Die Gemeinden halten darauf, dass sie tüchtige Geistliche bekommen, und erst neuerdings hat eine solche einen unwürdigen Kandidaten abgewiesen.

Alle fünf Jahre tritt die Synode zusammen; alle Geistlichen sind Mitglieder derselben, außerdem noch ein oder zwei Männer aus dem Volk von jedem Ort; ein Abgeordneter von Staats wegen ist anwesend; indessen ist die Kirche vom Staat getrennt. Dem Moderator, dessen Assistenten und dem Sekretär sind einige Laien beigegeben; alle diese werden nach fünf Jahren neu gewählt und niemand von ihnen besoldet. Man nennt diese kirchliche Behörde die Tafel.

Die Geistlichen studieren in Lausanne, Genf, Montauban, Straßburg und Berlin, wo Friedrich Wilhelm III. für zwei Studenten ein Stipendium gestiftet hat. Leider brachten auch einige Studenten schon fremden Unglauben mit sich in die Täler, weswegen eine genauere Aufsicht unentbehrlich ist. In Latour besteht seit sieben Jahren auch eine weibliche Erziehungsanstalt, welche einen gesegneten Fortgang hat, und welcher eine Lehrerin vorsteht.

Die Schullehrer werden neuerdings meist in Lausanne gebildet, und sind taugliche Leute. Die Schule und Kirche werden im Winter fleißiger besucht, als im Sommer, wegen des Viehhütens und der Arbeiten; indessen herrscht viel Eifer und Lernbegierde unter dem Volk. An einzelne Bergorte begibt sich der Prediger im Sommer einige Mal nach den Alpen hinauf, um dort den Hirten unter Gottes freiem Himmel zu predigen.
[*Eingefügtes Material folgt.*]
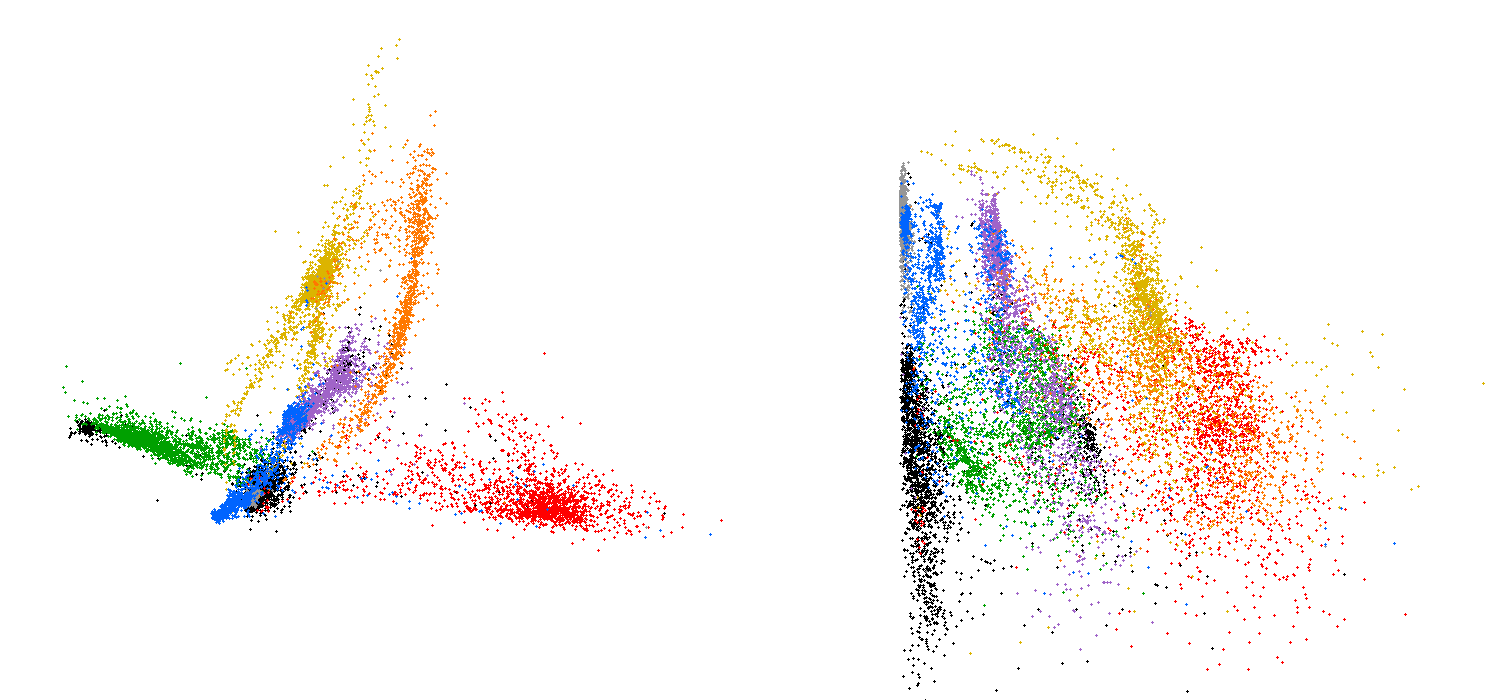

Die Geistlichen halten auf strenge Sittenzucht, und auf obiger Synode (1839) wurde ein Entwurf genehmigt, nach welchem der Geistliche Unwürdige vom heiligen Abendmahl auszuschließen Recht und Pflicht hat.

In Latour und Pomaret befinden sich vorzüglich eingerichtete Krankenhäuser, welche vor elf Jahren, zum Teil vermittelst reichlicher Liebesgaben aus dem Ausland, eingerichtet worden sind.

Im Juni jeden Jahres ziehen die Schüler von Pomaret und Latour mit ihren Lehrern nach einem, in den Bergen gelegenen Platz, wo einst ihre Väter gekämpft haben. Da wird gesungen, gespielt und von den jungen muntern Alpenbewohnern ein neuer Bund geschlossen. Nicht selten fließen Tränen, wenn Worte an sie gerichtet werden, welche sich auf jene großen und schauerlichen Ereignisse beziehen.

Ehemals hatten die Waldenser einen größeren Raum inne, und man zählte wohl mehrere Hunderttausend; jetzt dürfen sie sich über den Fluss Cluson hinaus nicht ausdehnen.